Blood donation will be a thing of the past not so many years from now. Building blood to order is one of the fields of research and development in which entirely artificial alternatives might beat tissue engineering to the broader marketplace. On the one hand several well-funded initiatives presently aim to mass-produce particles that behave like red blood cells - and that might even perform some tasks more effectively than the real thing. On the other hand, tissue engineers are working on reliable methodologies to generate large quantities of blood from stem cells. The most advanced of these efforts have made it to the trial stage.
An example of the second approach can be found over at Singularity Hub:
Two years ago, DARPA awarded a $1.95 million grant to a Cleveland company called Arteriocyte, which was developing technology that could quickly transform stem cells into red blood cells. The idea was to develop a system that could produce an almost limitless amount of universal donor blood (O-negative) in remote areas. And earlier this month, Arteriocyte submitted samples of their artificially produced blood to the Food and Drug Administration (FDA), seeking approval before making the technology available to both the civilian and military sectors.

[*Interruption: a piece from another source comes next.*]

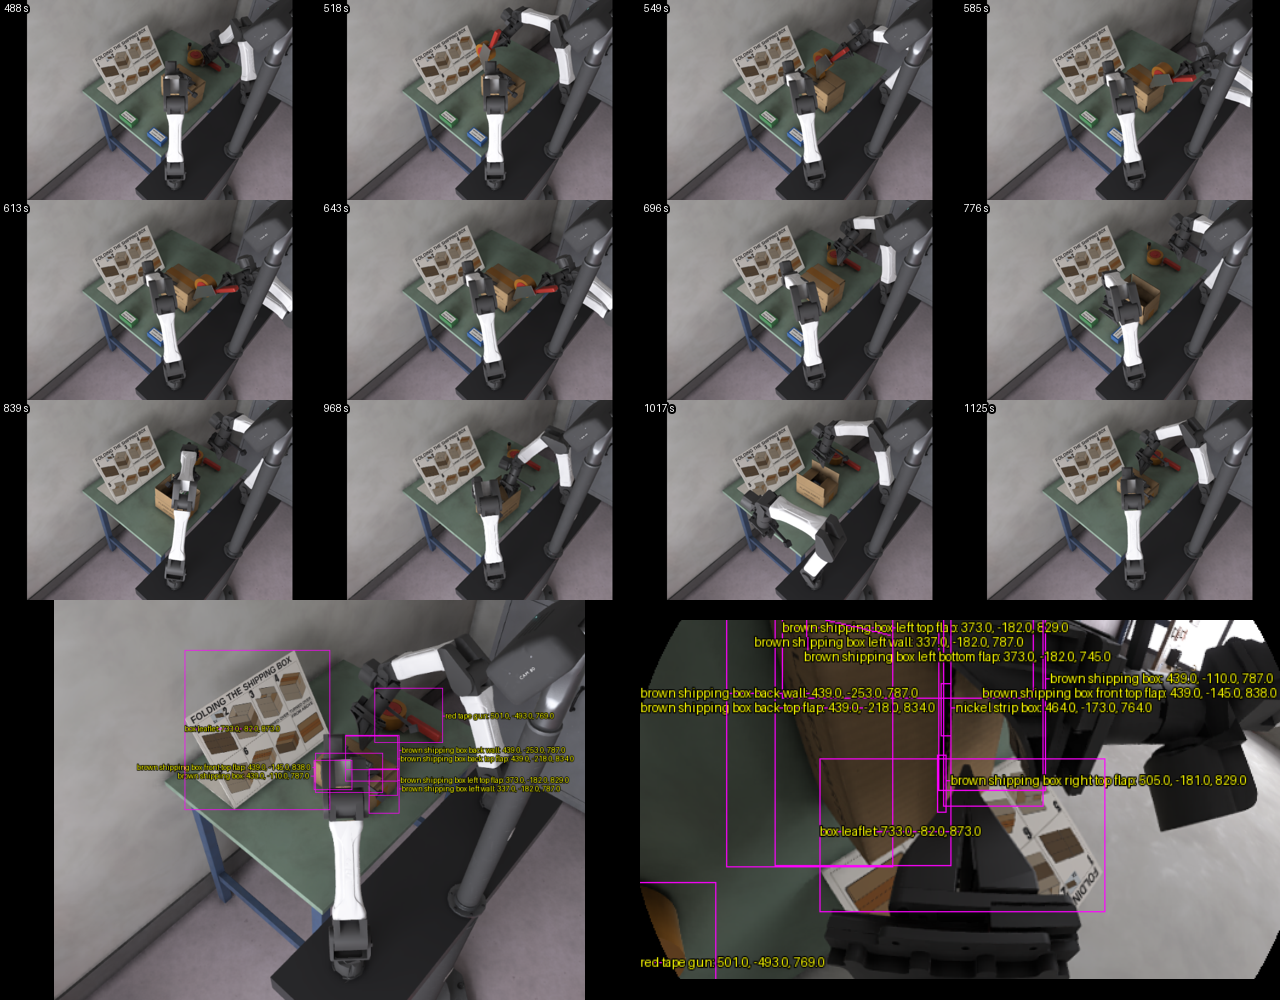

Hematopoietic cells isolated from umbilical cord blood are cultured in an environment that provides them with all the nutrients and molecular signals they need to develop into red blood cells. Currently, it takes about 3 days to generate up to 20 units of transfusion-ready blood from a single unit of umbilical cord blood.
It's a good example of how even early stage products of the growing regenerative medicine industry have the potential to produce large infrastructure changes - reducing cost and improving quality along the way. Looking at the other side of the aisle, an example of fully artificial red blood can be found back in the Fight Aging! archives:
Samir Mitragotri of the University of California and his team got their inspiration from the way real red blood cells acquire their final shape in the body. They start out as spherical cells which then collapse into mature red blood cells following exposure to various substances. Similarly, Mitragotri's team found that if they added small balls made of a polymer called PLGA to a particular solvent, the spheres would collapse into a biconcave shape.
The researchers coated these 7-micrometre across, tyre-shaped particles, in a layer of protein. When they dissolved away the polymer core, a soft biodegradable protein shell was left behind with the same mechanical properties as red blood cells.